Photo by Stephen R. Sylvanie-USA TODAY Sports

If the Knights’ general manager wasn’t George McPhee and was instead some outsider that never ran a hockey team, you’d have something with this theory. But I’d bet anything there’s an email somewhere with McPhee saying it “sucks” he had to take Reilly Smith and Jonathan Marchessault from Florida. “I really wanted Jussi Jokinen but I couldn’t say no.”

There’s another part of this “taking advantage of idiots” theory people forget—McPhee gave Vadim Shipachyov two years and $9 million before terminating the contract after three games. Three games! Less than a week on the NHL roster! I’ve had longer trips to Vegas than that! Of course, this is where you get to hear the word “chemistry” again, like McPhee and Gerard Gallant built this team around a 2001 song by Semisonic.

Yes, the “chemistry” wasn’t there with Shipachyov. That’s what it was. You can’t upset the fragile chemical balance of a team that probably didn’t know everyone’s names yet. It wasn’t a bad signing; it was a wise general manager putting chemistry over talent. Eat me!

This is also the general manager who acquired Ryan Reeves and gave up a first-, second- and third-round pick for Tomas Tatar at the trade deadline. Reeves was added for (fill in reason when you figure it out later) and Tatar for his scoring ability. Tatar had four goals and six points in 20 regular-season games with the Knights and, I shit you not, was a healthy scratch in two of the four games against the Kings. THE GOLDEN KNIGHTS’ BIG DEADLINE ACQUISITION ISN’T GOOD ENOUGH TO CRACK THE LINEUP OF AN EXPANSION TEAM!!!

Don’t tell me McPhee is playing chess when everyone else is playing checkers; McPhee was playing checkers as recently as late-February.

There’s no explanation for the Golden Knights. Could it be dumb GMs? Could it be dumb coaches not giving guys like William Karlsson the ice time they deserved with their old teams? Could it be every visiting team showing up to the rink hungover like those people in that movie about being hungover? Could it be luck?

Even if the answer is yes to all of those, how does that add up to Stanley Cup favorites with three rounds remaining in the playoffs? It doesn’t! Saying yes to all those questions gets the Knights in playoff contention if our computer-simulated world wasn’t on the fritz. Even if you wanted to blame this all on luck, the Knights’ PDO in the regular season was 1.005, according to Natural Stat Trick. That’s not enough to place this all at the feet of good fortune.

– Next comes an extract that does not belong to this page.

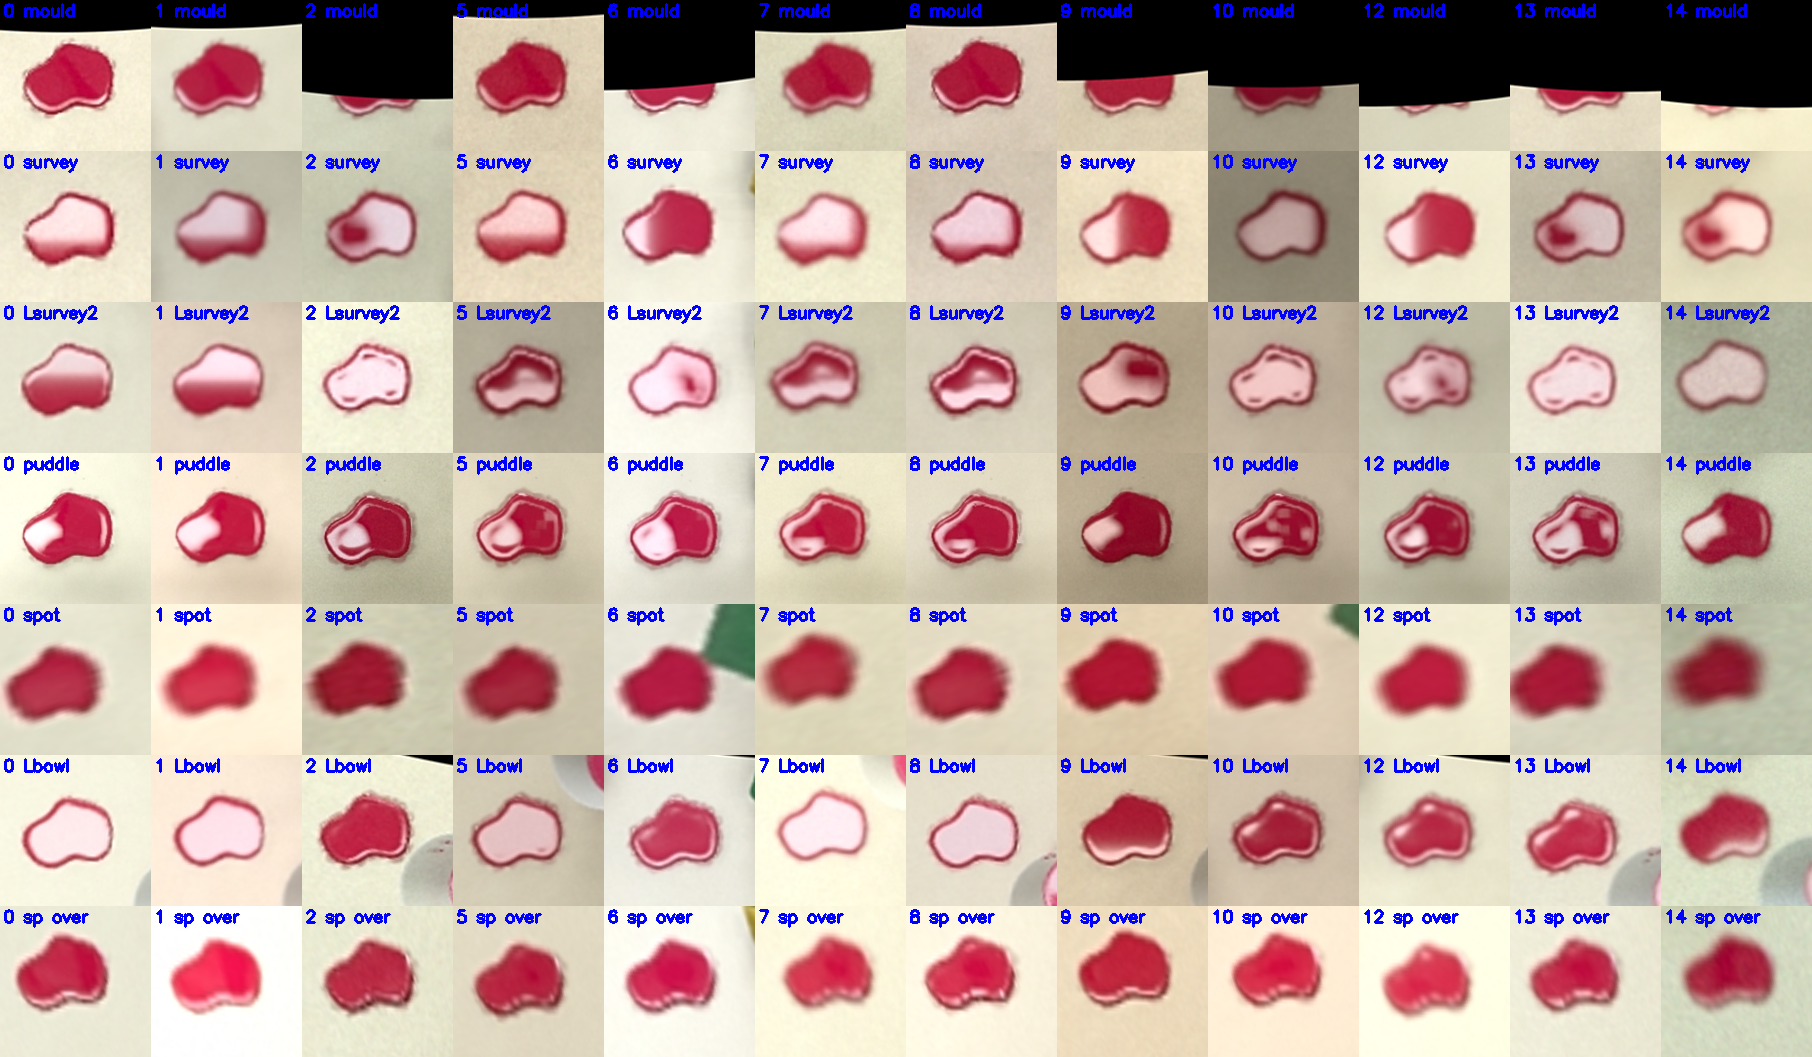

So we are left with one simple answer—this is all bat shit. And we should embrace that. It’s sort of relieving in a way that in an era when every piece of sports minutiae can be interpreted with formulas and numbers, nobody has the answer for the 2017-18 Golden Knights. If their legacy isn’t an expansion championship, maybe their legacy is forcing the other 30 teams to examine how they evaluate talent. Maybe it forces owners to evaluate GMs in a new way. Maybe it transforms hockey forever.

Or maybe the week off before the second round results in the Vegas Flu hitting the Knights, who lose in four games to the Sharks and then have all the idiots from the hockey establishment point and condescendingly say, “See?”

Anything is possible with the Vegas Golden Knights.